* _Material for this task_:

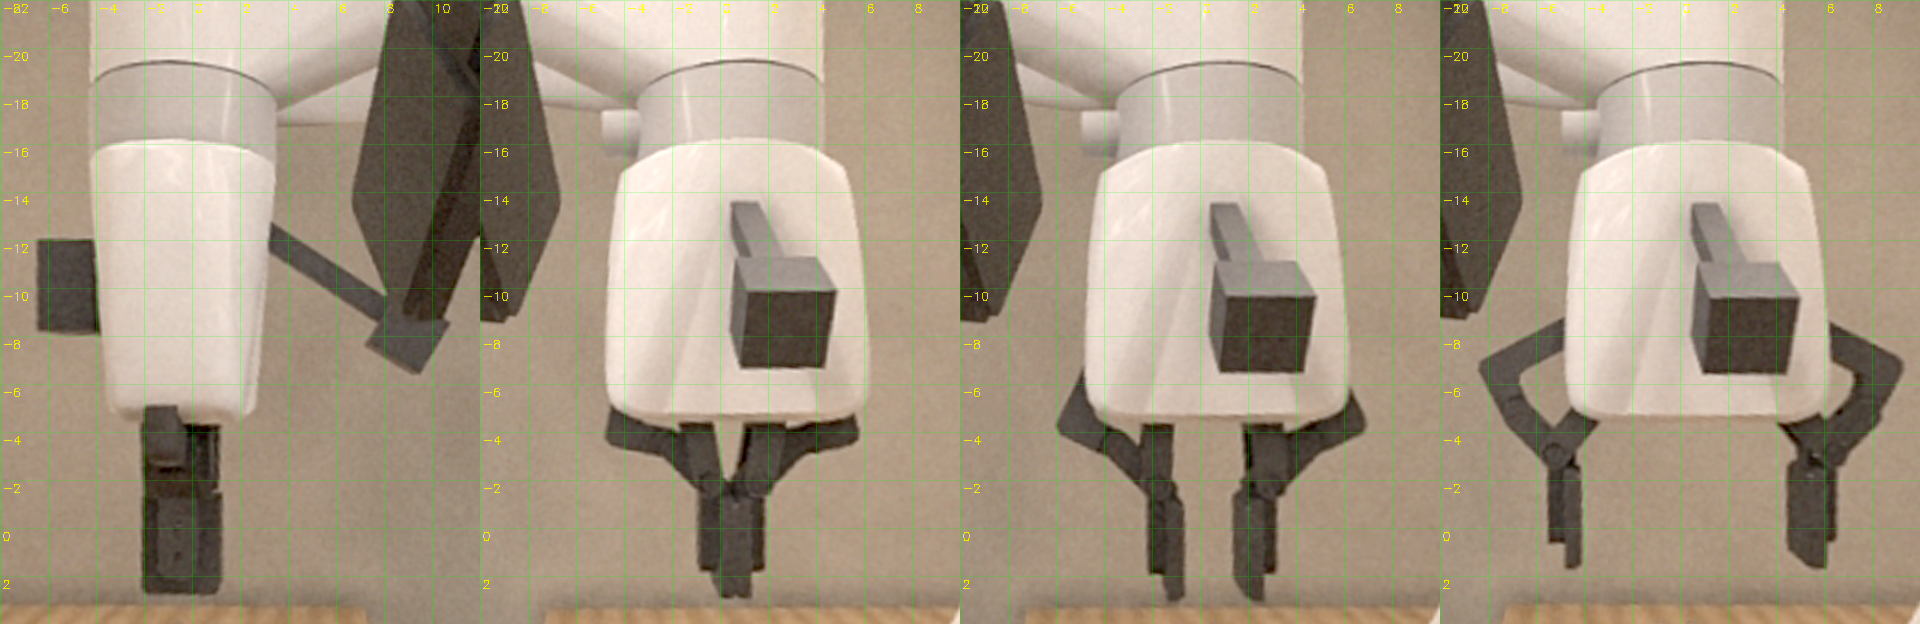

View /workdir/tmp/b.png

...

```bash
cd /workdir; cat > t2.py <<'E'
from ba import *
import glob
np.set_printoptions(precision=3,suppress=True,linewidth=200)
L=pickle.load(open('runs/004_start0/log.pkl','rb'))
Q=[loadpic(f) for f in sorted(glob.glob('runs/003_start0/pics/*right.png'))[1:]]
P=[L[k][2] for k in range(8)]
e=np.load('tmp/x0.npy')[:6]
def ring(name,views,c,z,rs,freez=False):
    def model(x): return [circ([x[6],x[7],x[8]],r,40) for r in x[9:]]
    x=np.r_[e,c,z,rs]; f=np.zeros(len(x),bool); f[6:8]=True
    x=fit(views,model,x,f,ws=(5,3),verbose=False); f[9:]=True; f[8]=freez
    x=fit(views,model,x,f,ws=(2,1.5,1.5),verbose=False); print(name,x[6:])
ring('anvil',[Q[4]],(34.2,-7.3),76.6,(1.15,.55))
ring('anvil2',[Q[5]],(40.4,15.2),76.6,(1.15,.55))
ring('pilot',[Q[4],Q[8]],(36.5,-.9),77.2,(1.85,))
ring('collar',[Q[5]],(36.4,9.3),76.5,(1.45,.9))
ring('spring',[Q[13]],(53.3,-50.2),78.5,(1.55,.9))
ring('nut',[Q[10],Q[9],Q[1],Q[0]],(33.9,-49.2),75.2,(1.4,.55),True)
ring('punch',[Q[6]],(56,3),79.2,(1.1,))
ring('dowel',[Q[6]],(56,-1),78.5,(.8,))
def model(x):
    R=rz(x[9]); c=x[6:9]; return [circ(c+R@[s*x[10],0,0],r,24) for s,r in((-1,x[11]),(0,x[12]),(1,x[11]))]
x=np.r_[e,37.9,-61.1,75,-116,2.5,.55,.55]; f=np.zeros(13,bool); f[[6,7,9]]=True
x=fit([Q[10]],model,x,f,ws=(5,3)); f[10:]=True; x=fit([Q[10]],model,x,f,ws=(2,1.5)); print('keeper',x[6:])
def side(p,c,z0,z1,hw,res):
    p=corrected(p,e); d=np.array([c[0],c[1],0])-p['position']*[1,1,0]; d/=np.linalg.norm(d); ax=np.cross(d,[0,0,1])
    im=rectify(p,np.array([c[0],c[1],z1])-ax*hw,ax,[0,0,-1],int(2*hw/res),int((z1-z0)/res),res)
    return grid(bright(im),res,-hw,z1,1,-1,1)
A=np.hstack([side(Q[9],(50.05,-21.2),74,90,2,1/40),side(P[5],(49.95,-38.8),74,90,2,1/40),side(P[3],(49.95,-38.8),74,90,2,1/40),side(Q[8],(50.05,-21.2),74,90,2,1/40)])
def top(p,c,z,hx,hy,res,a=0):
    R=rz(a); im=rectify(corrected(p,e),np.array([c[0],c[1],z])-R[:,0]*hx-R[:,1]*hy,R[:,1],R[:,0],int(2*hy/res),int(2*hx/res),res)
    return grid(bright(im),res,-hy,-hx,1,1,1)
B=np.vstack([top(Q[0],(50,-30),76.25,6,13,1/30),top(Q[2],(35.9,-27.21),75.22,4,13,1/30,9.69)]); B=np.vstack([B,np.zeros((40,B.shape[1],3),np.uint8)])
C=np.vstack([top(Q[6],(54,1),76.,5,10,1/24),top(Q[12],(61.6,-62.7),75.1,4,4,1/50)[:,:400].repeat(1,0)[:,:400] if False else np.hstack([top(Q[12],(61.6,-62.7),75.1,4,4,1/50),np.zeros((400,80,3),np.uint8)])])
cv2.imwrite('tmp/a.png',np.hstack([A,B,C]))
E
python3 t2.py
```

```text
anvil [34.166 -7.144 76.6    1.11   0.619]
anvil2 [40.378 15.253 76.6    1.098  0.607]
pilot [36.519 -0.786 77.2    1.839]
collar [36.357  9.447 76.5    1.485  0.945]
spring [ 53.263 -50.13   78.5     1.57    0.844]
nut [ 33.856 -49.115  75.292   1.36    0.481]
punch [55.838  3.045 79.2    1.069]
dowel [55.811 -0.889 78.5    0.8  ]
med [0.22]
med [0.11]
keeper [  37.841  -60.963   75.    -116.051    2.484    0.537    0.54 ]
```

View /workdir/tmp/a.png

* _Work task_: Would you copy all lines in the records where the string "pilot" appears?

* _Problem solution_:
ring('pilot',[Q[4],Q[8]],(36.5,-.9),77.2,(1.85,))
pilot [36.519 -0.786 77.2    1.839]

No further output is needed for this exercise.